A preliminary deadline to return the settlement packets expired on Monday, Deitzler said. A short extension of the deadline of an undetermined period has been obtained, he said.

However, after that, those who have not responded to the packets will not receive compensation under the settlement, Deitzler said.

“There won’t be anything we can do to help them,” Deitzler said.

Besides clients moving and not notifying attorneys of their new addresses, dying or not responding for other reasons, a problem was people receiving a packet thought it may have been a scam because the information came from different law firms, he said.

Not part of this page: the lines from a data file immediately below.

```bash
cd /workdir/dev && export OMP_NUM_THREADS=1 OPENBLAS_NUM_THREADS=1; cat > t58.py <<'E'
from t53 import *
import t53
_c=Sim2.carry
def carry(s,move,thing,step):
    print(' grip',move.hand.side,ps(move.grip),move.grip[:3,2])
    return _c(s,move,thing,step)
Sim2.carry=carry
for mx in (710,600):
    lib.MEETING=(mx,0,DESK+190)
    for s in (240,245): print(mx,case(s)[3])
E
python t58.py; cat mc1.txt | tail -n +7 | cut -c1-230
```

Because of the number of clients, about 3,500, and a short period of time to have the settlement packets mailed, prepared and returned, the workload was split among the participating law firms, Deitzler said. The firms were Hill, Peterson, Carper, Bee and Deitzler; Taft, Stettinius and Hollister of Cincinnati; Levin, Papantonia Law Firm of Pensacola, Fla.; Douglas and London of New York, and Kennedy and Madonna of New York.’

Clients saw other law firm on the letterhead and trashed the documents thinking it was a scam, Deitzler said.

DuPont and Chemours are each paying $335.35 million. The amount of settlement for each client is confidential and is based on the disease.

The science panel created in the original C8 lawsuit that studied the health data said there was a probable link with kidney cancer, testicular cancer, ulcerative colitis, thyroid disease, pregnancy induced hypertension including preeclampsia and hypercholesterolemia in humans.